In our Market Monday insights, Prosperity Investment Management examines the latest developments across the globe's biggest financial markets - providing you with all the latest information you need to know.
US stocks notch largest weekly gains in two months
US stocks notched their largest weekly gains in two months as economic indicators showing easing inflation become increasingly apparent to the Federal Reserve.
Wall Street’s blue-chip S&P 500 rose 0.4% on Friday, taking the weekly growth to 2.7%. The Nasdaq Composite climbed 0.7%, taking gains over the past five sessions to 4.8%.
The indices had their largest weekly advances since mid-November, and notched back-to-back weekly gains following four weeks of consecutive losses across the board.
The week’s price rally was driven by data that showed annual US inflation had declined for the sixth consecutive month to 6.5%, the lowest consumer price index reading in more than a year.

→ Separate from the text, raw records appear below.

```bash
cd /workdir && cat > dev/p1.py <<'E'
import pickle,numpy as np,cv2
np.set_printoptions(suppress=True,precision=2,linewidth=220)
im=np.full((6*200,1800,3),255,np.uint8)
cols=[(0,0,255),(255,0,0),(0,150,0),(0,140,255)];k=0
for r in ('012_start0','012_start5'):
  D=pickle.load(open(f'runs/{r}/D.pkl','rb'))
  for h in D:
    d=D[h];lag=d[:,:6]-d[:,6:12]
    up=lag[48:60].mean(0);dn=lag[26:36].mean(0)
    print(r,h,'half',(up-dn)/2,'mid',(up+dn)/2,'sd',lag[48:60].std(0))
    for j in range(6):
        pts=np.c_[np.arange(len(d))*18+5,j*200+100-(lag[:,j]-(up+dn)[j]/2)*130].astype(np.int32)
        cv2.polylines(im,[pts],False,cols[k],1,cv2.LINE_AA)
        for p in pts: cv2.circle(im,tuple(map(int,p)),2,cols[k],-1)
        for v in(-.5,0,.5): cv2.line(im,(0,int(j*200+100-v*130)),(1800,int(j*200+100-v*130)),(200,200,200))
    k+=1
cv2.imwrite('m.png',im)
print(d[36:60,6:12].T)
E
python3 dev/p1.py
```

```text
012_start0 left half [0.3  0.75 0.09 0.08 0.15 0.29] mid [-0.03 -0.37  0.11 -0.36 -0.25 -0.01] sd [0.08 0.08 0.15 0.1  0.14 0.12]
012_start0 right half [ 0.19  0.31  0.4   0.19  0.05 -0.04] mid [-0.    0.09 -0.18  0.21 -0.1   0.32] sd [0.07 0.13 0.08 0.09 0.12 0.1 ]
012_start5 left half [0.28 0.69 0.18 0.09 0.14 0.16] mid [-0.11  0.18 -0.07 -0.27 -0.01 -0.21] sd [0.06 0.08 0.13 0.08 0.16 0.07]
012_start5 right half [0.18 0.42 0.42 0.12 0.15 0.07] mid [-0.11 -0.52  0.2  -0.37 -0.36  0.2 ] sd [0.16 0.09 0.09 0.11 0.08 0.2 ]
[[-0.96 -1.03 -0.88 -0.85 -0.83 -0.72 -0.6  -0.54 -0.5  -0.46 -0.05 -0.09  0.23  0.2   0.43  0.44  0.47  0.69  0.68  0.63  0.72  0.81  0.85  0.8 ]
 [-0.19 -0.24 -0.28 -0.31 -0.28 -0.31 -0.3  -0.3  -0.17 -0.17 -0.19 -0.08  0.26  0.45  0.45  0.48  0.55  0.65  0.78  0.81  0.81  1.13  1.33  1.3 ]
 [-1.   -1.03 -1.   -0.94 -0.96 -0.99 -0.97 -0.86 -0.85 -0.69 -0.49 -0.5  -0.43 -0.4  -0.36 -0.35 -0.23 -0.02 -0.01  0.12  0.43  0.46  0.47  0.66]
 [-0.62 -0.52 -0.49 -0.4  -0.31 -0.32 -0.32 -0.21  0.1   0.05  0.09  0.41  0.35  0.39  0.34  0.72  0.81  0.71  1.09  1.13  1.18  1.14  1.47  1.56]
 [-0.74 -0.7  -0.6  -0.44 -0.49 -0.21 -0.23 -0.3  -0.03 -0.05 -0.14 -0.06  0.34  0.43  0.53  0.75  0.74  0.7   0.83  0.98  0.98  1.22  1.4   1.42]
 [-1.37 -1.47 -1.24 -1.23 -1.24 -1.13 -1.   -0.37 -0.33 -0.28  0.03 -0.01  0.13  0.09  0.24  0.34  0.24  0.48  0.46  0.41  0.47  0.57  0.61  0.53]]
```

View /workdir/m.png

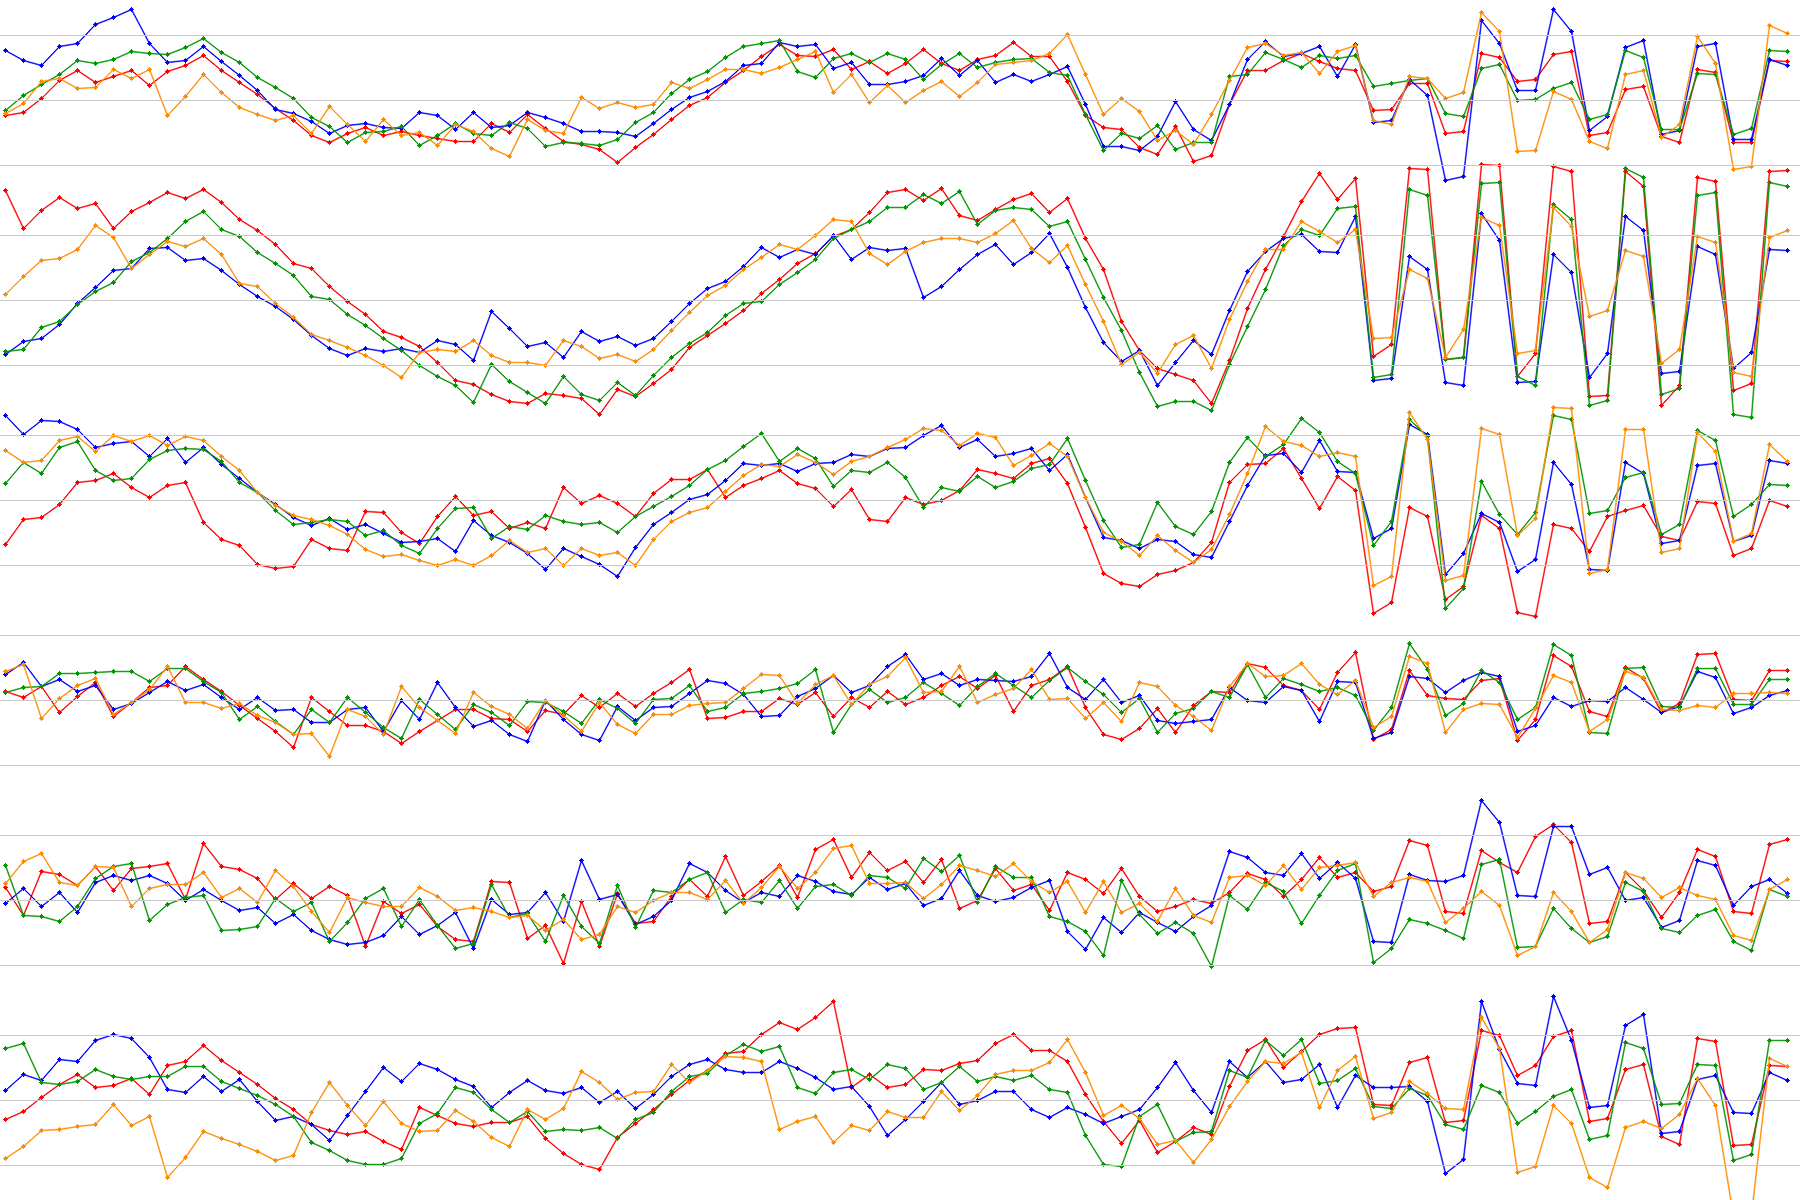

Although investors are weighing the medium-term outlook for the sector against debate about a potential entry into recession later this year, lenders have briefly benefited from the Federal Reserve’s aggressive campaign to raise interest rates as it combats inflation.
US inflation falls to lowest in more than a year
US inflation was 6.5% over the 12 months to the end of December, down from 7.1% in November, the US Labor Department said.
That was the smallest increase in more than a year, and marked the sixth month in a row that the pace dropped.
Some items saw outright price falls in December compared with November.
Overall, prices slipped 0.1% over the month, driven by the observed fall in petrol prices across the nation.
Authorities in the US have been fighting to stabilise prices, which took off in 2021 as the economy roared back to life after pandemic lockdowns and companies facing shortages and rising costs hiked prices to unexpected heights.
However this new economic situation is being closely watched, as the slowdown from higher rates also risks tipping the world's largest economy into a recession.
UK economy defies expectations with unexpected November growth
The latest published data for the UK economy shows an expansion of 0.1% across the month of November, helped by demand for services in the tech sector in spite of households being squeezed by rising prices.
The Office for National Statistics (ONS) said pubs and restaurants also shared a boost in growth with the addition of the World Cup in November.
Although the November reading of gross domestic product was much better than anticipated, the overall picture still suggests the economy is currently stagnating as food and energy bills go up and people cut back as a result.
Economists have suggested that the latest data makes it less clear whether the UK will have entered a recession at the end of last year.
Sri Lanka's central bank urges China and India to reduce its debts:
The crisis-hit Indian Ocean state defaulted on its debt repayments and has looked to negotiate a $2.9bn (£2.4bn) bailout deal.
But the International Monetary Fund will not release the cash until China and India first agree to reduce Sri Lanka's billions of dollars of debt.
The economic turmoil sparked mass protests last year, which resulted in the former president fleeing the country in July.
The World Bank estimates that Sri Lanka's economy shrank by 9.2% in 2022 and that it will contract by a further 4.2% this year.
Beijing's lending to Sri Lanka stands at around $7bn while India is owed around $1bn.
The Sri Lankan government had initially hoped to agree a new payment plan with China and India by the end of 2022.